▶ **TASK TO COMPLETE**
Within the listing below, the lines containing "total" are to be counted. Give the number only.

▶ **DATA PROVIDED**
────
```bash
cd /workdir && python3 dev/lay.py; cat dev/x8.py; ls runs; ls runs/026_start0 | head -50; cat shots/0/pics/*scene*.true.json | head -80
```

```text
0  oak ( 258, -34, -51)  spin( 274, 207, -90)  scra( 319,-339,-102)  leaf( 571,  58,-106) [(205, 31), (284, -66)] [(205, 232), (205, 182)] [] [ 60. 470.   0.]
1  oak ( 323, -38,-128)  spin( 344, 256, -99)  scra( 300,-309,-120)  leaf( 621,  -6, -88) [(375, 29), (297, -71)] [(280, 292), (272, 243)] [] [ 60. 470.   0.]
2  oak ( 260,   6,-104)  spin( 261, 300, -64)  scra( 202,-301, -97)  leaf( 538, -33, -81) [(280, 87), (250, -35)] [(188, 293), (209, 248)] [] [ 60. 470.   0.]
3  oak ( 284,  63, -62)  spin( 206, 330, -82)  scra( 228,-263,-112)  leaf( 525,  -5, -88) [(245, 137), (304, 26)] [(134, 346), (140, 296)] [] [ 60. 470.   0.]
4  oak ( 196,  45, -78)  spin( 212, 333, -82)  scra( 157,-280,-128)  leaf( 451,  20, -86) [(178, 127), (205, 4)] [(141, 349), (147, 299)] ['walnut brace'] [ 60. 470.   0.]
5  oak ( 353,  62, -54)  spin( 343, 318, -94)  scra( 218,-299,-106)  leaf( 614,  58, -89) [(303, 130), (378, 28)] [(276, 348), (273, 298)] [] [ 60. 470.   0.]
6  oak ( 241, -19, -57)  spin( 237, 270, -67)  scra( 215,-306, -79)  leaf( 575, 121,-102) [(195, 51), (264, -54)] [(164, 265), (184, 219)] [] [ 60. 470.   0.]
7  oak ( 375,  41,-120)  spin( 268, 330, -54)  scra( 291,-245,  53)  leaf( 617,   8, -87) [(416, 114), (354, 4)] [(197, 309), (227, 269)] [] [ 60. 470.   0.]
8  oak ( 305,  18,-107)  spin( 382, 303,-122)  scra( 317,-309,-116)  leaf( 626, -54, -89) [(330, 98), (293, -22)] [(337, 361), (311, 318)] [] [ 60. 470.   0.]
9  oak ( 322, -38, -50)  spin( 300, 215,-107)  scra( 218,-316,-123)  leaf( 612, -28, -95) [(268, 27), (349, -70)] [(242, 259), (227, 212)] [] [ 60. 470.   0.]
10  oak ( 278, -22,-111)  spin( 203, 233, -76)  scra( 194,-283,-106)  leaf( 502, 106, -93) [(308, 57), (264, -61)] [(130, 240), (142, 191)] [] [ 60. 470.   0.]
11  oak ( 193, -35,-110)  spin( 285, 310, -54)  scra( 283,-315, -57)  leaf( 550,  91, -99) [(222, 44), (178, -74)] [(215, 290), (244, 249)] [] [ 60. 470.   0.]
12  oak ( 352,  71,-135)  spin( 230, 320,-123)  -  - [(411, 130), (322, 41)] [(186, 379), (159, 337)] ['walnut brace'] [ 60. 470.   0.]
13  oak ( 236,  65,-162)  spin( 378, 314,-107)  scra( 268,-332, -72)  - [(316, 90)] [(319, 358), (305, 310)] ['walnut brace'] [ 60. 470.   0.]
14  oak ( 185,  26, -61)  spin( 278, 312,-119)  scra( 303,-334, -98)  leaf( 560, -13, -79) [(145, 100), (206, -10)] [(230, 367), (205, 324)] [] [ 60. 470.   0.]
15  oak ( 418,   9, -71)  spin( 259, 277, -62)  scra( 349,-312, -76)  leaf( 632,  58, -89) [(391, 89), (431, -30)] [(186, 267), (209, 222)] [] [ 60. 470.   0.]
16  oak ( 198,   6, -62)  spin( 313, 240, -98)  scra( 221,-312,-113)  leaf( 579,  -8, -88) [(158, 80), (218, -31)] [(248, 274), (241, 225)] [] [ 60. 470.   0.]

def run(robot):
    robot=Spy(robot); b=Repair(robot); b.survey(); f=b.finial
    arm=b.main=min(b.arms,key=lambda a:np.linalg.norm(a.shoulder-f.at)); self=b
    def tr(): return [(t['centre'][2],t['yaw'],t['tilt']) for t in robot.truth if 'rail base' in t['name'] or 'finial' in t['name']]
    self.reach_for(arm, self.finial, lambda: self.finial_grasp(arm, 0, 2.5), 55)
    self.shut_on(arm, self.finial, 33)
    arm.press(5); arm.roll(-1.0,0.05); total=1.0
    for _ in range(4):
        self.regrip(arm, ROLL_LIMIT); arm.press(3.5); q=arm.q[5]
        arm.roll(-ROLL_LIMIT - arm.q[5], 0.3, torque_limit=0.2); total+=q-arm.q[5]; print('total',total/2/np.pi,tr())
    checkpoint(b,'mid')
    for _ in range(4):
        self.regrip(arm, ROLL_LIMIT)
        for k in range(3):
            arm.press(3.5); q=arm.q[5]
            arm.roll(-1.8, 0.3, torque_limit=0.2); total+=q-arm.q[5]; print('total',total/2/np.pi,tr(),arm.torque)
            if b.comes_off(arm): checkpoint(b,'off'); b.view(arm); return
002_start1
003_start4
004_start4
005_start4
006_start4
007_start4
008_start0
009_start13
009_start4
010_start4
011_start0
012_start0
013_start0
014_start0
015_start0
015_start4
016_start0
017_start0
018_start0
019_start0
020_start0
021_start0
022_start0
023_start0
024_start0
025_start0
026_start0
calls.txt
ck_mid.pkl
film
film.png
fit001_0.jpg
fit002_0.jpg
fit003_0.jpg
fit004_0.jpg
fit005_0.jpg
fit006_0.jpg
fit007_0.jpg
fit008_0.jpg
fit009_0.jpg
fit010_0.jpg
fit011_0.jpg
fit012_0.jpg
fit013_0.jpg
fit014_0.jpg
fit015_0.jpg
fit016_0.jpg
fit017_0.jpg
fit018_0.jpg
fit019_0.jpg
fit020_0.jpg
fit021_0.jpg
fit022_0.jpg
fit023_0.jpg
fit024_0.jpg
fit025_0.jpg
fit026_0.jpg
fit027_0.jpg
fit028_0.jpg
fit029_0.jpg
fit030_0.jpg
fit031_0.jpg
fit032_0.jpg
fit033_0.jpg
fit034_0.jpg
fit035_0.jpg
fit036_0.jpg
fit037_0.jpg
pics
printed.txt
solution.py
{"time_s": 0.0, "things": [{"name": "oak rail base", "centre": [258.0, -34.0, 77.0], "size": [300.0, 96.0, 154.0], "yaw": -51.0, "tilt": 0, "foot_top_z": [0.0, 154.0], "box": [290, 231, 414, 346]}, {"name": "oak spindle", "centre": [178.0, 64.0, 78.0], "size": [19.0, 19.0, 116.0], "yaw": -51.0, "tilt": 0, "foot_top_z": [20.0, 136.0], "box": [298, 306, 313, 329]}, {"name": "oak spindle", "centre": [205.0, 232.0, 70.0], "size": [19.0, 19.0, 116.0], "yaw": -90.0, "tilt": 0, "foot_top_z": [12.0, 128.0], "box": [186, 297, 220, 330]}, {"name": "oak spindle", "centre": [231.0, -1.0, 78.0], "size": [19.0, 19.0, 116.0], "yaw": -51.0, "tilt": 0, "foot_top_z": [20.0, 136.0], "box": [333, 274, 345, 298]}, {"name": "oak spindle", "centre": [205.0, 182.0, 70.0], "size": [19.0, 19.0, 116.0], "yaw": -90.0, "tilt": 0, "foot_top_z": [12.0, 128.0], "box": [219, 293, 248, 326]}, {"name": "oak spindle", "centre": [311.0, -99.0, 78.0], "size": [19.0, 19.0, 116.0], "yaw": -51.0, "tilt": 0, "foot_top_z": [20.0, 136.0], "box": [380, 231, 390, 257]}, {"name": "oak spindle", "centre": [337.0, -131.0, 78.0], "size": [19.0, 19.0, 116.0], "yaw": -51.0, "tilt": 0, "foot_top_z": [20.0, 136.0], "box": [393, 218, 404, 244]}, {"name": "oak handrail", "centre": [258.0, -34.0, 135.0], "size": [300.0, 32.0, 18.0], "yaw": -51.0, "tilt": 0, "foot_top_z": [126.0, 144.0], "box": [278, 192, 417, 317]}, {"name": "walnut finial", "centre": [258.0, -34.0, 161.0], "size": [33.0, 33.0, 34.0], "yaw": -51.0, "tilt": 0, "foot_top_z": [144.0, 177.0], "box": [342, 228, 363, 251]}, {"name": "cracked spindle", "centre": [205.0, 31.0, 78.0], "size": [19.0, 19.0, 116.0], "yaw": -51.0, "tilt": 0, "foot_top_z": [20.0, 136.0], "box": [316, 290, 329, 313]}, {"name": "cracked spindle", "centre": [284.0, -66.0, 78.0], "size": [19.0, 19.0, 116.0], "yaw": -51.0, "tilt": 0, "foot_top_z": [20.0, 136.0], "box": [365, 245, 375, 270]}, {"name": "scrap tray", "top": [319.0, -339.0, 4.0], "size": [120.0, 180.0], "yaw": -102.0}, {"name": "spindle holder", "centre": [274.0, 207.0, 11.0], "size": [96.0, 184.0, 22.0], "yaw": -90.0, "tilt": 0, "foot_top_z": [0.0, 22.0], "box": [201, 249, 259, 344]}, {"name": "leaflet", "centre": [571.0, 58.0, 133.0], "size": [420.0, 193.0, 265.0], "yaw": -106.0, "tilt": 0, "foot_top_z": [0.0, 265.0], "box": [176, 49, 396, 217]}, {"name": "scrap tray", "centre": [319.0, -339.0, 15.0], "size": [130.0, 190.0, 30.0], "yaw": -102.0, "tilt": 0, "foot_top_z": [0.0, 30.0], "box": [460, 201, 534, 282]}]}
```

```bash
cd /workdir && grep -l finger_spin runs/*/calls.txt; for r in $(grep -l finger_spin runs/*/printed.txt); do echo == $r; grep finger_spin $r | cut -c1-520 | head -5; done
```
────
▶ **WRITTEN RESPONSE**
3